Comenzamos hoy la Semana Santa (2026) con la celebración del Domingo de Ramos en la Pasión del Señor el gran portal con el que se conmemora la entrada de Jesús en Jerusalén. Litúrgicamente se hace el camino a la inversa: empezando la ceremonia fuera del Templo, con la bendición de las palmas y la proclamación del Evangelio según san Mateo 21,1-11, en el que sé relata la entrada triunfal de Jesús en Jerusalén montado en un burrito, aclamado de manera jubilosa por el pueblo como el Mesías, cumpliendo las profecías y nos vamos sumergiendo poco a poco en el silencio contemplativo del acontecimiento de la Cruz, de donde surge verdaderamente el canto pascual de la victoria.
Una maravillosa síntesis de alegría y duelo, de amor y de rechazo, de vivas y de silencio, de palmas de victoria, de cruz de humillación y gozo de resurrección, nos convoca en este día y nos sitúa correctamente de cara a la fuente de nuestra salvación.

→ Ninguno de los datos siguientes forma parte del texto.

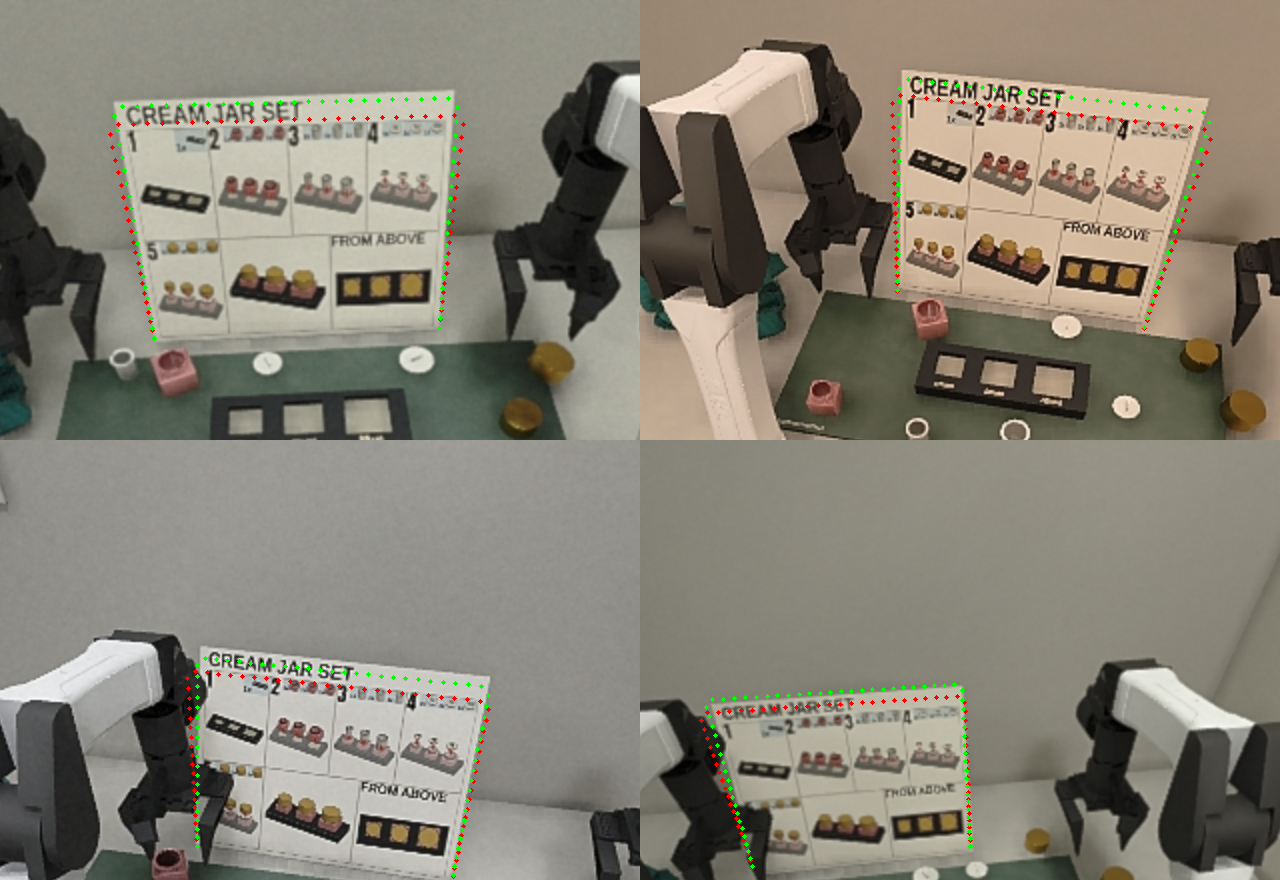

La procesión de ramos es, entonces un gesto por medio del cual, quienes lo realizan, expresan su decisión de iniciar un camino que implicara tomar decisiones de vida, con ella, se nos invita a imitar a los que salían a su encuentro. No para alfombrarle el camino con ramas de palma, sino para poner bajo sus pies nuestras propias vidas, con un espíritu humillado al máximo, con un propósito y una mente sincera, para que podamos así recibir la Palabra que viene a nosotros y dar cabida a Dios, como una fuerza divina que avanza de manera que nadie puede contener.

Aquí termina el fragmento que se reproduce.